There's a lot of evidence to suggest that Gonzales's careful, repeated phrasing to the Senate that he will only discuss the program that "the president described" was deliberate, part of a concerted administration-wide strategy to conceal from the public the very broad scope of that initial program. When, for the first time, Program X (as we'll call it, for convenience's sake) became known to senior Justice Department officials who were not its original architects, those officials -- James Comey and Jack Goldsmith, principally -- balked at its continuation. They did not back down until the program had undergone as-yet-unspecified but apparently significant revisions. But when President Bush announced what he would call the "Terrorist Surveillance Program' in December 2005, he left the clear impression that the program had always functioned the same way since its 2001 inception.
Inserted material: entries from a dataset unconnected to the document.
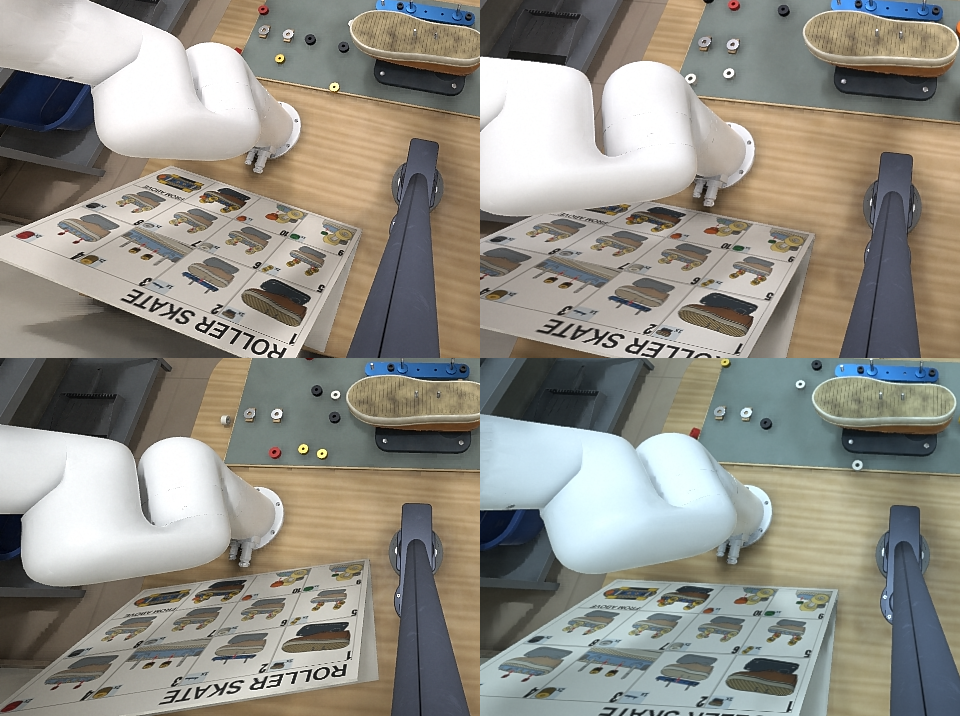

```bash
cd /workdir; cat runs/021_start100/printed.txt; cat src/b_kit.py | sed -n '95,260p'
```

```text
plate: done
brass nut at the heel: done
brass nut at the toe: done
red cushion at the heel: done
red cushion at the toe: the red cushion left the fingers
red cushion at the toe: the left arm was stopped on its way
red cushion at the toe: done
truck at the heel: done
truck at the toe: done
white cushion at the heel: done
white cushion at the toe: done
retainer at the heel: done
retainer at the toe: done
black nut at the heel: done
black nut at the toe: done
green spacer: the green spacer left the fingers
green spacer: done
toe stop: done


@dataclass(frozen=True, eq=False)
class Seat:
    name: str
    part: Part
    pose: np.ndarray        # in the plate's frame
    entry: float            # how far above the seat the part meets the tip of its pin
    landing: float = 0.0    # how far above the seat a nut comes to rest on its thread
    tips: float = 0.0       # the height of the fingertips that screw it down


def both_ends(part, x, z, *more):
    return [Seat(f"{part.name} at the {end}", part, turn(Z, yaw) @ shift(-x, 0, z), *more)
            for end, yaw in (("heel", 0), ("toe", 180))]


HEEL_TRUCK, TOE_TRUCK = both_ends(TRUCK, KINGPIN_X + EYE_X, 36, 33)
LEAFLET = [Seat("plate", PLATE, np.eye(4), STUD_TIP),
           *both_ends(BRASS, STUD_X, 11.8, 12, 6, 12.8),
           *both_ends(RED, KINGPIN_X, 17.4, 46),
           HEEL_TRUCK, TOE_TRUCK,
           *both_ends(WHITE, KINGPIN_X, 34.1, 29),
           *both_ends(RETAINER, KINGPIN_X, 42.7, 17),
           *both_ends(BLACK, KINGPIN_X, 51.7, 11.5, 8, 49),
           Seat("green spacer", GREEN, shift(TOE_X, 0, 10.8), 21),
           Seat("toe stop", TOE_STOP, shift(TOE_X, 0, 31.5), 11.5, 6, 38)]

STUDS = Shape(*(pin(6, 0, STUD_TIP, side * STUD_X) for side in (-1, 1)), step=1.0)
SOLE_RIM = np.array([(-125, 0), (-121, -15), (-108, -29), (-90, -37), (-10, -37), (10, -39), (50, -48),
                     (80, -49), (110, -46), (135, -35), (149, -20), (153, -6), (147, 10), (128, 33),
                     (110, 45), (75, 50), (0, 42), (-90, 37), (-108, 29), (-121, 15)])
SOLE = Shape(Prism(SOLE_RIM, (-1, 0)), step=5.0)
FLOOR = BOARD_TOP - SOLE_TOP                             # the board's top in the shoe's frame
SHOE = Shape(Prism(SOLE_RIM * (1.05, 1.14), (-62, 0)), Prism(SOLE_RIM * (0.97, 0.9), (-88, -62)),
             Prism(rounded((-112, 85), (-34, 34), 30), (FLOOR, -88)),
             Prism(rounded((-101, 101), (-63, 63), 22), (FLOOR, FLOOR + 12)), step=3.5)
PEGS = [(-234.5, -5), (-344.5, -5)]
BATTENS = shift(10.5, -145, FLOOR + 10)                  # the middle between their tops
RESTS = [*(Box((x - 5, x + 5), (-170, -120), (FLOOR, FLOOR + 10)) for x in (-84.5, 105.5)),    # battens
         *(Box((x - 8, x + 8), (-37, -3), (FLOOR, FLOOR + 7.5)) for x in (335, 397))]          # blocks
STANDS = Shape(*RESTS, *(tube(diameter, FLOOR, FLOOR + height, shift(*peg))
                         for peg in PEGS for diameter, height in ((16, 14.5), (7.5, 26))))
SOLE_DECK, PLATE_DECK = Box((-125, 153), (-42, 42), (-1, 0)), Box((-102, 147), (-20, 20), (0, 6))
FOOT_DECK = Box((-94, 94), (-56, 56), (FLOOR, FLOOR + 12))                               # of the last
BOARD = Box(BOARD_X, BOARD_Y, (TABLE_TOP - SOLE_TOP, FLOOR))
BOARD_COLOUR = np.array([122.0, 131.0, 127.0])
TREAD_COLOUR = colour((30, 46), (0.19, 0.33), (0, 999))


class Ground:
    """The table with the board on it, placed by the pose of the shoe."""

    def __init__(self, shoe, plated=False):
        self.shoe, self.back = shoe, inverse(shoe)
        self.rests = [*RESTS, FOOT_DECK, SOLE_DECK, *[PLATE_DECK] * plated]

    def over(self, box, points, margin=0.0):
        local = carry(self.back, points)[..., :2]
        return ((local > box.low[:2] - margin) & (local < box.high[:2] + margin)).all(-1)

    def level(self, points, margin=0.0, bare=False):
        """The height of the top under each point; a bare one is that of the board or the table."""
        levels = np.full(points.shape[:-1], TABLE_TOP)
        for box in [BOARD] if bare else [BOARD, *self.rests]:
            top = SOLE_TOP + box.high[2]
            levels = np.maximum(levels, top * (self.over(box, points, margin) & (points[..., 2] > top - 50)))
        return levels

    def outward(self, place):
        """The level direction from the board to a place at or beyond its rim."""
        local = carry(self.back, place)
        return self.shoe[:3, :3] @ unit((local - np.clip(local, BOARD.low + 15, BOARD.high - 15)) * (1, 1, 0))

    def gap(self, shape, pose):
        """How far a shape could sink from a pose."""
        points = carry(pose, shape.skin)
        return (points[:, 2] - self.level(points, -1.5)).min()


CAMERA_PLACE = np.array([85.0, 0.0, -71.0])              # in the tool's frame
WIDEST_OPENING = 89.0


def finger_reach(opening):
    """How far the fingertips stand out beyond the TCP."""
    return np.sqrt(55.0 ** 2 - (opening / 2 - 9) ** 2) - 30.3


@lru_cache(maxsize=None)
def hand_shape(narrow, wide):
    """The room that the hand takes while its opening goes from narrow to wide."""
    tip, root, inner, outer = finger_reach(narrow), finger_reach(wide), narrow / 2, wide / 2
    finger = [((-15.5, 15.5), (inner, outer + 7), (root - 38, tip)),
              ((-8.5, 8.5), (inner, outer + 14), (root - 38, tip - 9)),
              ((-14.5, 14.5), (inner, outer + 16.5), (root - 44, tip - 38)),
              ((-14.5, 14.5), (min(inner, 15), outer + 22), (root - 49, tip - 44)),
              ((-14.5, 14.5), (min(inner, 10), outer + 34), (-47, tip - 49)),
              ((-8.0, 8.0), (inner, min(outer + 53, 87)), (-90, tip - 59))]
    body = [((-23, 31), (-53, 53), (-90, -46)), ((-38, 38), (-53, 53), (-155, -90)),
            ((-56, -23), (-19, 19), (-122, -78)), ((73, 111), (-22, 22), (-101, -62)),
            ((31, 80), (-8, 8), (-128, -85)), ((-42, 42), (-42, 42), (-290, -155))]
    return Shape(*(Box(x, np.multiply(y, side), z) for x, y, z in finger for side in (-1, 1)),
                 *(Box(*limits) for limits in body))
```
The administration's consistent refusal to discuss any aspect of the program -- current or former -- aside from what President Bush disclosed in December 2005 appears to be intended, specifically, to gloss over Comey and Goldsmith's objections. If that's the case, it could mean that the public has been presented with an inaccurate picture of the origins and scope of Program X. The Bush administration is currently contesting a Senate Judiciary Committee subpoena for documentation establishing Program X's history -- in essence, trying to ensure that the public never learns more about the program and the internal deliberations over it than what President Bush chooses to reveal.
I actually discussed this the other night at Drinking Liberally with Digby. She consulted a couple lawyers and came to the conclusion that Gonzales is saying that there are two separate programs: what the Administration was doing since 2001, and what was revised after this showdown. He's saying that the program in the showdown, the SAME PROGRAM with revisions, is somehow different. This is designed to conceal what was really so objectionable with the initial program that Comey and others threatened to quit the Justice Department.
What we don't know about this Administration's recklessness between September 11 and the second term could fill several novels. We just learned in the infamous Abu G hearing that Fourthbranch "had been granted authority parallel with the President on intervening in pending matters at the Justice Department." The predations of this Administration are absolutely unbelievable. They have thrown out the Constitution and made up the rules as they went along.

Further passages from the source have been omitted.